Foi uma semana difícil para os defensores da igualdade no Brasil. Por 17 votos a 5, a Câmara dos Deputados decidiu que o conceito de família está restrito a núcleos familiares formados por um homem e uma mulher.
Isso não significa apenas um retrocesso dos direitos homoafetivos e da igualdade. Significa que mães solteiras e seus filhos não formam uma família; avós que criaram seus netos não formam uma família; irmãos órfãos que se cuidam mutuamente não formam uma família.
Segundo pesquisa do Instituto Data Popular, 31% das mães brasileiras são solteiras. Vinte milhões de mulheres que são, de fato, a única referência de família de seus filhos e não foram reconhecidas como tal pelo Estado.
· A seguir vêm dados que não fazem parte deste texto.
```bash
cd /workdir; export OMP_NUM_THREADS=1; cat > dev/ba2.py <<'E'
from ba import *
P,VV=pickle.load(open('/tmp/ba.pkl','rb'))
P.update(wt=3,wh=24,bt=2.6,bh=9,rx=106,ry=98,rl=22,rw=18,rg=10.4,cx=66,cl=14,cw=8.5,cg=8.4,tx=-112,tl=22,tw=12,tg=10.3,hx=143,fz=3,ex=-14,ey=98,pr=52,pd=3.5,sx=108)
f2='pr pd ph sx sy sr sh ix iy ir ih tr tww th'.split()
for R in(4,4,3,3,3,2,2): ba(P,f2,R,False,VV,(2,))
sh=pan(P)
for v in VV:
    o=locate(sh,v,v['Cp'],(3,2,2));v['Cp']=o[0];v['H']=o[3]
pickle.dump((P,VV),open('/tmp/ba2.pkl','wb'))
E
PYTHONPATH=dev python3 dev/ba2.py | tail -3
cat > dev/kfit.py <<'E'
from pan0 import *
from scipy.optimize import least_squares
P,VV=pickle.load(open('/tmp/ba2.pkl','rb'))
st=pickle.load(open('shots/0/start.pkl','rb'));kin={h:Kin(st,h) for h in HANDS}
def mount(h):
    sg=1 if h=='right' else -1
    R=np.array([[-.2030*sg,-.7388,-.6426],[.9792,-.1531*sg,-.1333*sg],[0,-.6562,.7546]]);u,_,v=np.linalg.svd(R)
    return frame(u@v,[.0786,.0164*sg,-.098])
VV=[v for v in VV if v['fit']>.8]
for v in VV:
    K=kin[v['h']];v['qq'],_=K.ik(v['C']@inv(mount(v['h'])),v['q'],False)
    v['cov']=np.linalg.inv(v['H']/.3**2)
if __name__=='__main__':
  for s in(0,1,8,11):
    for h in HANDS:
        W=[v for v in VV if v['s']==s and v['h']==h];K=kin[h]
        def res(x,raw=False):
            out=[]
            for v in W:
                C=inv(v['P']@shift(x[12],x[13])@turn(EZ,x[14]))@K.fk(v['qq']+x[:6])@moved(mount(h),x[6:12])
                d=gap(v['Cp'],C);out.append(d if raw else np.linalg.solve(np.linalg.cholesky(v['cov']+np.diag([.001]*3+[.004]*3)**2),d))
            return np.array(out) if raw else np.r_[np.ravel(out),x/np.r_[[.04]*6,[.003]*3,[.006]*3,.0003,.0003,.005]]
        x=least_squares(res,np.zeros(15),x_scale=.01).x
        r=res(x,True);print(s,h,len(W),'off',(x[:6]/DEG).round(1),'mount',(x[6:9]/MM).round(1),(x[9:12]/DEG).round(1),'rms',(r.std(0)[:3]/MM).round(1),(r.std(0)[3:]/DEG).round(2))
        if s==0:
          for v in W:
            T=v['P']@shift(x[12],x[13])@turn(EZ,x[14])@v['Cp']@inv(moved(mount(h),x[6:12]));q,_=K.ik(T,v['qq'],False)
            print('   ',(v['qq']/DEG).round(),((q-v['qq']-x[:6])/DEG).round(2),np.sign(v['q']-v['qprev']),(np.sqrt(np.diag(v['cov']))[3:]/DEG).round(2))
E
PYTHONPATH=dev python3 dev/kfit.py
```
É oficial: nosso país cria leis que nos violentam.
Há apenas uma coisa que espanta mais do que a proporção assustadora de votos: o argumento utilizado para a aprovação. Segundo o Deputado Federal Diego Garcia (PHS), “relações de afeto” não podem ser a base para decidir o que é uma família.
Além de paradoxalmente contrariar toda a lógica do próprio direito de família, assusta a incoerência desse argumento. Senão o afeto, o que mais pode ser considerado para que se determine o que é uma família? Laços sanguíneos, ignorados todos os dias por pais que abandonam seus filhos biológicos?
Este é o resultado do lamentável avanço da bancada evangélica: a religião tem ditado as regras. E a aprovação deste projeto é a prova de que não existe coerência quando decisões políticas são influenciadas por ideologias religiosas. É uma prova de que o fundamentalismo é o novo câncer da política brasileira, que vem se espalhando silenciosamente e tomando proporções inacreditáveis. É a demonstração clarividente de que a guerra entre o conservadorismo e a igualdade tem atingido a todos nós indistintamente.
A aprovação do estatuto da família é um claro ataque aos direitos homoafetivos, mas representa, no plano prático, muito mais do que isso: a involução do conceito de uma das mais importantes instituições sociais. Isso não atinge apenas as famílias – sim, famílias – homoafetivas, mas a todas as famílias não nucleares do Brasil, e o Congresso Nacional sabe disso. Mas a vitória do conservadorismo é e sempre será o mais importante.
Oficialmente, a bancada evangélica venceu a coerência.